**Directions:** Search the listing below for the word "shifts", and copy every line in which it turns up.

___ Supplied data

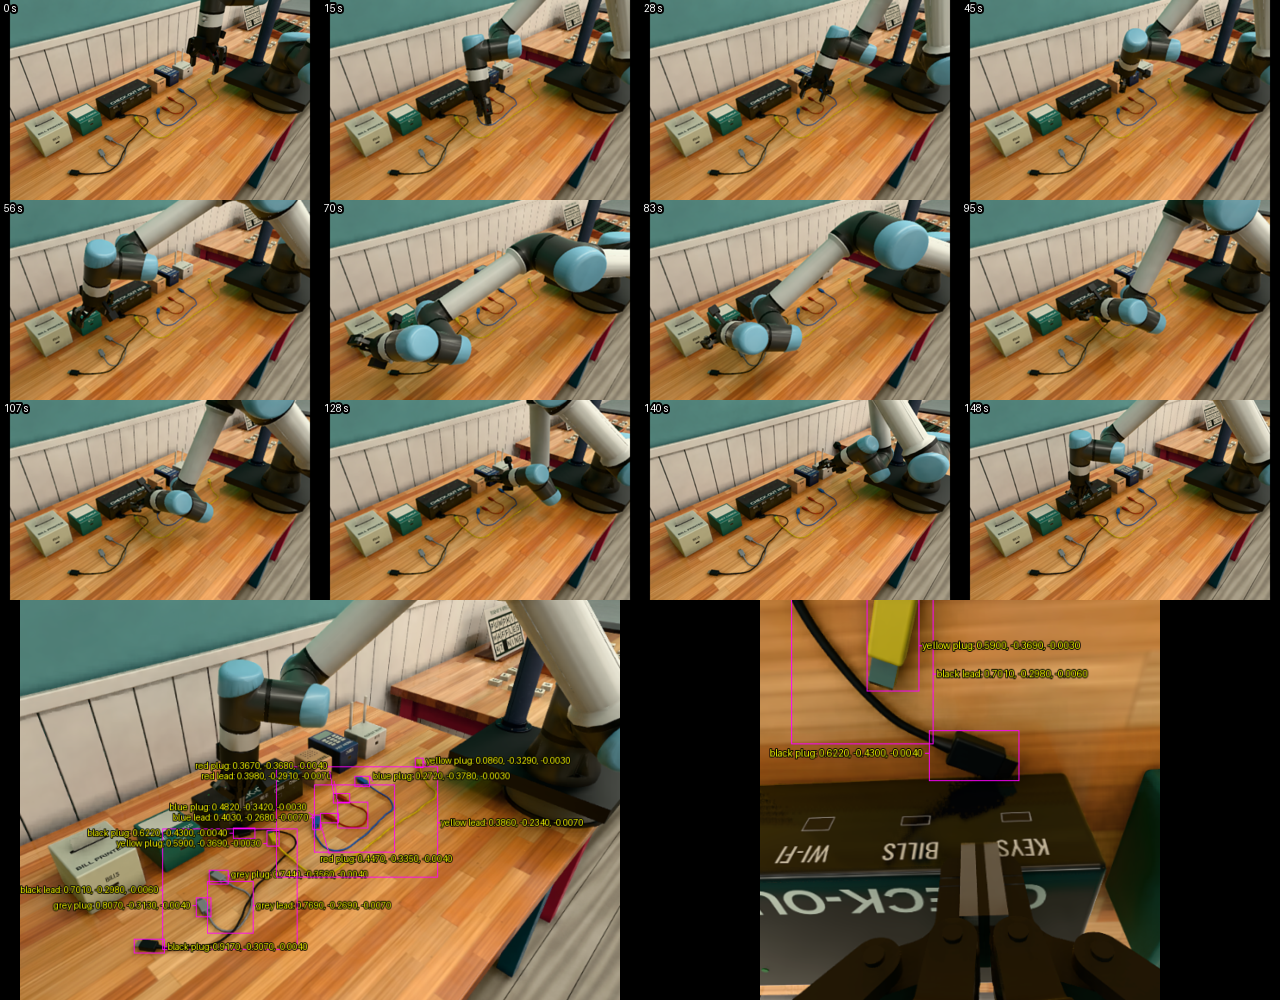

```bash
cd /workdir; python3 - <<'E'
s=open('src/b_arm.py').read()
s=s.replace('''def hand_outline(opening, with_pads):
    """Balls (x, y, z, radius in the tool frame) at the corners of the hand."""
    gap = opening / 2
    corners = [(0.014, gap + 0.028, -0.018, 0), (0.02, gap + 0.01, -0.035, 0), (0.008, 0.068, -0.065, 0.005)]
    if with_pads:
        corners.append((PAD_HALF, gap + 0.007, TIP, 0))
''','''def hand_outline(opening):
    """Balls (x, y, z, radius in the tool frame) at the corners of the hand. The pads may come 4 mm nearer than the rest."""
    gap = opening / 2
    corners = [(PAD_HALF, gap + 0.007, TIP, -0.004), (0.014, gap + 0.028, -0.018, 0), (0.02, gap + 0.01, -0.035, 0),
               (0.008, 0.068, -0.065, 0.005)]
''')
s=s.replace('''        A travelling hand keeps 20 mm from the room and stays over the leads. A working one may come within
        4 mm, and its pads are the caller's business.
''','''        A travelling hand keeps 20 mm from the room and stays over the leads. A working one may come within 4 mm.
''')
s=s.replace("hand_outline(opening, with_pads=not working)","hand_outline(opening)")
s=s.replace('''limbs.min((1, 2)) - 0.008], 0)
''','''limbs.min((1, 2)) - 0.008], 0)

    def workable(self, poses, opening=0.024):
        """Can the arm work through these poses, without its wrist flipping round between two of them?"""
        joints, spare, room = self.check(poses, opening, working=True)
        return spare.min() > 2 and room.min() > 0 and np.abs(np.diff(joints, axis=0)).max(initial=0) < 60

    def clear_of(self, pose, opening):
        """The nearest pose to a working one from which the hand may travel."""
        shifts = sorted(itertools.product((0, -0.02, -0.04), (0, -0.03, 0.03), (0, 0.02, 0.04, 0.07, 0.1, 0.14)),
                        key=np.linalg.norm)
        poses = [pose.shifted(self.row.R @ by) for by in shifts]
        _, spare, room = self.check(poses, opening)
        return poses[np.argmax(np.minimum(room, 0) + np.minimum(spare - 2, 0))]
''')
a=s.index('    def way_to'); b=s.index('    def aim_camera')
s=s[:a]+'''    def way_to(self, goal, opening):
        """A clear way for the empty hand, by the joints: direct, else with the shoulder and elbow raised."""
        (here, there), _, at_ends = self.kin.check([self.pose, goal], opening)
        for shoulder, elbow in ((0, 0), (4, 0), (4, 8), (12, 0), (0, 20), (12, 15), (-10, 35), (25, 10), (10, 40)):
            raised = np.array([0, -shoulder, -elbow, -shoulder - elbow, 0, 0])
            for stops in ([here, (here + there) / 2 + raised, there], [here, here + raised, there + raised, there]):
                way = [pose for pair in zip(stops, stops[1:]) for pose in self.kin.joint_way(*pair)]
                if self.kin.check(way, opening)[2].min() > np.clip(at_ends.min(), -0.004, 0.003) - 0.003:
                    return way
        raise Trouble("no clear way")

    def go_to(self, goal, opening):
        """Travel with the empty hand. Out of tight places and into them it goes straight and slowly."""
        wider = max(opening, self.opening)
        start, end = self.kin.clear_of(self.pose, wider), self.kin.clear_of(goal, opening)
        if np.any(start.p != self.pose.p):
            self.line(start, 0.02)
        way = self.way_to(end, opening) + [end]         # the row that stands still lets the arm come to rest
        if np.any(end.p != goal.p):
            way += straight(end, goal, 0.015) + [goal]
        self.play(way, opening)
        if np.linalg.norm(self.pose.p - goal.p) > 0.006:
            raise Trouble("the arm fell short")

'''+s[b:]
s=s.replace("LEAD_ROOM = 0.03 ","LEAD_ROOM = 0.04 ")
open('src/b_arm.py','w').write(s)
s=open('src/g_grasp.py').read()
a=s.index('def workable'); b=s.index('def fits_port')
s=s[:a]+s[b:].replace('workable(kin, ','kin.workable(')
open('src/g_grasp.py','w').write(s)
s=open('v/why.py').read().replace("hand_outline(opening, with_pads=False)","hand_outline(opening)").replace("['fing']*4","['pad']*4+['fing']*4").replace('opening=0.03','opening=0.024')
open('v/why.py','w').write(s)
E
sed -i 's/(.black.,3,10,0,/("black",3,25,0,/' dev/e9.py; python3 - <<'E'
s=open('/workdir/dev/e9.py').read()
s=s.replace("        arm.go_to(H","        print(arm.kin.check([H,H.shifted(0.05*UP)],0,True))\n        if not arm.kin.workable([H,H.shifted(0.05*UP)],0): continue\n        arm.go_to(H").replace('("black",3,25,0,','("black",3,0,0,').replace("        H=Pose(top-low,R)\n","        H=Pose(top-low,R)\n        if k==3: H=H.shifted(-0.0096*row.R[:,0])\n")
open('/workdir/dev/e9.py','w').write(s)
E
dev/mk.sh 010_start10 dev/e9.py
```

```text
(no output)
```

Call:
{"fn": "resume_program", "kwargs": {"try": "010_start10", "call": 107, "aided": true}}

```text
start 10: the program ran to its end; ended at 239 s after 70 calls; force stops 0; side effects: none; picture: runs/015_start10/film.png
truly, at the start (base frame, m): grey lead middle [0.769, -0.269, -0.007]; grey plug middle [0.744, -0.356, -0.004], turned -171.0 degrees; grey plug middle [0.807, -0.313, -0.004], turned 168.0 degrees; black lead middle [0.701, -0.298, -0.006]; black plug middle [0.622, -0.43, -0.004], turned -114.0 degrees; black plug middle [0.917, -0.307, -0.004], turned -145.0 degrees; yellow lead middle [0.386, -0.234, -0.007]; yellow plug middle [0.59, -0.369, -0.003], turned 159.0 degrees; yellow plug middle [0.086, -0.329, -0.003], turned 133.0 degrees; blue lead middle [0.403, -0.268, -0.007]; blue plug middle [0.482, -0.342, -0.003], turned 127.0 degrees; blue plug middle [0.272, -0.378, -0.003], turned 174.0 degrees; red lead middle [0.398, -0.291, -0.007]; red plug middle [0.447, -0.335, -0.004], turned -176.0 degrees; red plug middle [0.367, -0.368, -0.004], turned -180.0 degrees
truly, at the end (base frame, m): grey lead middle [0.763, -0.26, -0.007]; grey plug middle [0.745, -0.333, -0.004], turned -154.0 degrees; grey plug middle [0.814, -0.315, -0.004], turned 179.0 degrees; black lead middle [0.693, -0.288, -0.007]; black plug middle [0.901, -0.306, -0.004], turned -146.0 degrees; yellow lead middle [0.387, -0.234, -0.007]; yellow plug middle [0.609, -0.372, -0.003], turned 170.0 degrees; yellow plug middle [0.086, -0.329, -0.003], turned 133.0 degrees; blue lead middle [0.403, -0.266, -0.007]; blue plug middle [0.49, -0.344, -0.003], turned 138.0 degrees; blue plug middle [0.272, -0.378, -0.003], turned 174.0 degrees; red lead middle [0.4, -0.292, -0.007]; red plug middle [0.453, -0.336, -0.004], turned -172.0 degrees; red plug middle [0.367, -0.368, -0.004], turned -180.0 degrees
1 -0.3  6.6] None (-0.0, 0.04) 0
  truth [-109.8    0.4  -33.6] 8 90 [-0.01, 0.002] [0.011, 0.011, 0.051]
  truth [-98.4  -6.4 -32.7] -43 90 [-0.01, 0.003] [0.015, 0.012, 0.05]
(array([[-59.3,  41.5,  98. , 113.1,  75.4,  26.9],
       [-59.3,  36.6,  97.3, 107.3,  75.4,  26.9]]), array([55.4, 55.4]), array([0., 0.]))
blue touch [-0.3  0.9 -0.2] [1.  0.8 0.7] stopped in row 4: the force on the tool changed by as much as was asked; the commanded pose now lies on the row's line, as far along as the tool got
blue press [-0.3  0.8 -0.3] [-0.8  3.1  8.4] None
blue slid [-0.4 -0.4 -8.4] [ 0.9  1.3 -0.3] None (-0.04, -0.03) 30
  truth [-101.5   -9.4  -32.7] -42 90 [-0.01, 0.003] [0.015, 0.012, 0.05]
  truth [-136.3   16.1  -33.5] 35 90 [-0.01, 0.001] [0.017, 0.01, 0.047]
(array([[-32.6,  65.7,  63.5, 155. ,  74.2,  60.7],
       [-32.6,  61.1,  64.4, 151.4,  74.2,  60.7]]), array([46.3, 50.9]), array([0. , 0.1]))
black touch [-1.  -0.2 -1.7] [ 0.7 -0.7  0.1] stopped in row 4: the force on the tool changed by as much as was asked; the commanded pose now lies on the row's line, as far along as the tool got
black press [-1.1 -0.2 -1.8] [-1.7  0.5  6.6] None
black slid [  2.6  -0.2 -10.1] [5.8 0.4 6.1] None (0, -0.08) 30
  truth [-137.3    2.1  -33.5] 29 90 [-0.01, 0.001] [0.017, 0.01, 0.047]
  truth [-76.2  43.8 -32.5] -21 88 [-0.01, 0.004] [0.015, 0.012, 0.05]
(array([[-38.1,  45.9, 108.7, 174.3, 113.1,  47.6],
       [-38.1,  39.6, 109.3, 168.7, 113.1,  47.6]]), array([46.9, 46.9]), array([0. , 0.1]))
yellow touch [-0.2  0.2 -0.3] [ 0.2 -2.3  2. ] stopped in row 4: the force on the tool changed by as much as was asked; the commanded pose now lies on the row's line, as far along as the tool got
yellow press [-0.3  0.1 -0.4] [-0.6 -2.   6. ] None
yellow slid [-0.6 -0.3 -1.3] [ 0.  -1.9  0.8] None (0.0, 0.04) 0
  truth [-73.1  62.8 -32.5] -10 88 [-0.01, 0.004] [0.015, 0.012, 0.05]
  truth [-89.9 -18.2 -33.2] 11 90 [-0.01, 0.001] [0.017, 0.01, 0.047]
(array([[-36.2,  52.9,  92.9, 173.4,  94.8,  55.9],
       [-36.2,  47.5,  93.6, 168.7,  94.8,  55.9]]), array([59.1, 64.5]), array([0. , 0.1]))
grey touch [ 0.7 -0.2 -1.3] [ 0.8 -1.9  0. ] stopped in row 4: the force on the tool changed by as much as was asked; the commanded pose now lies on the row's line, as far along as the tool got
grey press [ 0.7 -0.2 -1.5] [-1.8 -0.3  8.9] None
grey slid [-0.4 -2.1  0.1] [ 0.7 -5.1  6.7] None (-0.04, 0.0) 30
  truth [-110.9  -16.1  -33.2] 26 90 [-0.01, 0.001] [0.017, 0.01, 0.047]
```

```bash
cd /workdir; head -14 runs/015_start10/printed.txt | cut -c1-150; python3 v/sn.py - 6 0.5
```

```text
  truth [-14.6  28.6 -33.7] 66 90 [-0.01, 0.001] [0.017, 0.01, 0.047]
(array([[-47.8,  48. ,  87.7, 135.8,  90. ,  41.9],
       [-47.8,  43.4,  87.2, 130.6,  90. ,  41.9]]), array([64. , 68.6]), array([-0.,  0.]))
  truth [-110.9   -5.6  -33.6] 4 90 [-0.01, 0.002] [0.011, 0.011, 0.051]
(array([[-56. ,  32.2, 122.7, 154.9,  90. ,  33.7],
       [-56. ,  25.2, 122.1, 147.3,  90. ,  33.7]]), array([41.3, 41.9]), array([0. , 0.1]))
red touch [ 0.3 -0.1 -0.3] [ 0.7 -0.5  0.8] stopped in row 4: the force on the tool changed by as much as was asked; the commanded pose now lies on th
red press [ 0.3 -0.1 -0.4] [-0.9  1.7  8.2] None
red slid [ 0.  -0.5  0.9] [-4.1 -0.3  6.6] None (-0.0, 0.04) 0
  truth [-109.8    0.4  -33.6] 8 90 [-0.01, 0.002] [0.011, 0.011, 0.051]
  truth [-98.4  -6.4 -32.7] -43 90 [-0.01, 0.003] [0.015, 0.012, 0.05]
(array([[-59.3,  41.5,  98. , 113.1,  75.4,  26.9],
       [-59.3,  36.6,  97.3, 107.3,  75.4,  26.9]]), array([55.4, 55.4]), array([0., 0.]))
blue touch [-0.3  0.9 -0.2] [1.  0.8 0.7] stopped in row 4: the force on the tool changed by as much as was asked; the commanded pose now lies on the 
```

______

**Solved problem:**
        shifts = sorted(itertools.product((0, -0.02, -0.04), (0, -0.03, 0.03), (0, 0.02, 0.04, 0.07, 0.1, 0.14)),
        poses = [pose.shifted(self.row.R @ by) for by in shifts]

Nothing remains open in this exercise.